Rein specializes in dining-room chairs and rocking chairs, along with woven baskets and bowls. Although he didn’t first see his craft as a possible career, Rein has been woodworking for years.
“How I got started might be a little to do with sibling rivalry,” Rein said.
Born in Vietnam, Rein lived in Indonesia with his family when he was young, and his parents hired a local man to teach his brother woodworking.
“I was always asking, ‘Daddy, when do I get to take lessons?’” Rein said. Back in the states, lessons were harder to come by, but Rein never forgot that he’d wanted to learn.
“It got set in my brain at 7 years old,” Rein said.
His woodworking skills are mostly self-taught, and Rein describes his methods as fairly uncomplicated. It’s all about finding the right tree and keeping the knives sharp.

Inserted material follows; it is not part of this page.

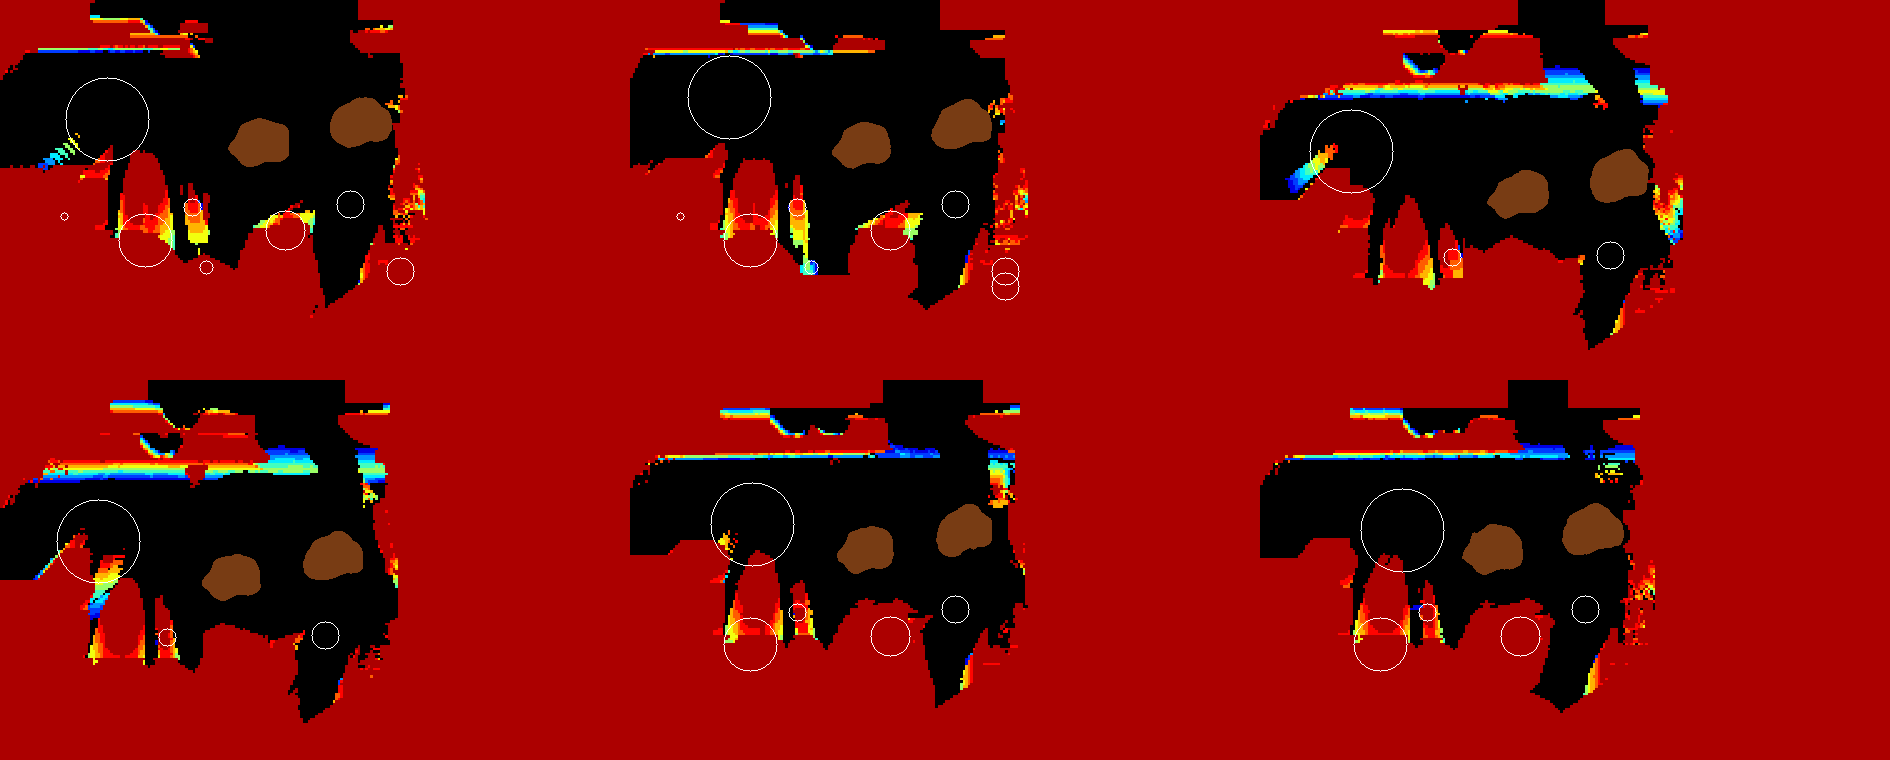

Moving through the woods near his house, Rein stares up to the top of a tree, feeling around the trunk. He looks for different characteristics depending on what he intends to make.
“This one here is nice and round and tall, wonderful for making chairs,” Rein said. “I can tell it will split well, it’s centered, and inside, I can tell the grain is going to be straight.”
Rein uses as much of a tree as he can when he cuts it down. When an ice storm in 2009 knocked trees down near his house, he used those instead of cutting new ones. His motto is “Do no harm,” and Rein works to make sure he takes just enough from his land to live off of and makes sure he gets the most value he can out of each tree.
“Usually when I cut a tree now, it’s for a specific order. I know exactly when it needs to be ready and how much I need,” Rein said.
Rein does most of his business in chairs. His rocking chairs go for around $1,200 each, and dining-room chairs for around $350 each.
He’ll ship his items, begrudgingly, to buyers outside the state, but most people drive to his property to pick up their orders.
Rein at one time worked making custom furniture for a large company but grew disillusioned with the way his bosses ran their business, cheapening the work to churn out more product.
“It’s not a good cycle to be in,” Rein said.
Rein instead set his sights on a more traditional, sustainable way of life. During the recession in the late ’70s, Rein found himself unable to keep up with his $60-a-month portion of the rent in a New York house.
“I was sick and at home and decided I needed a plan B,” Rein said. “I thought, ‘Why don’t I go off into the woods and build a house?’”
So, with little training, he did — out of hemlock logs.
“It changed our whole lives,” Rein said. “It didn’t even have any running water, but we realized that even with the little money we had from odd jobs, we had enough.”
Rein moved to Arkansas in 1980, and when he and his wife divorced, he purchased his land and took four months to build the three-bedroom log home he now lives in, complete with spring-fed water in the kitchen, solar panels on the roof and an outhouse down a short path.
“Building it myself, I learned a lot about what I liked and what I didn’t, what makes me happy,” Rein said.
A Netflix subscription makes the “like” list, though the Internet and cellphones do not.
Rein is the first to admit that he was never a good salesman, but after years in the business, his chairs sell themselves. Over the years, Rein has been commissioned to make rocking chairs for former U.S. Sen. David Pryor and former President Bill Clinton.
In 1994, Rein won the
Arkansas Arts Council Fellowship Award and has written numerous articles for woodworking magazines over the years. Repeat customers and friends of customers send in enough orders that Rein is nearly always working on a project.
“Everything I do in my work and life is real simple,” Rein said. “It’s a good place to be.”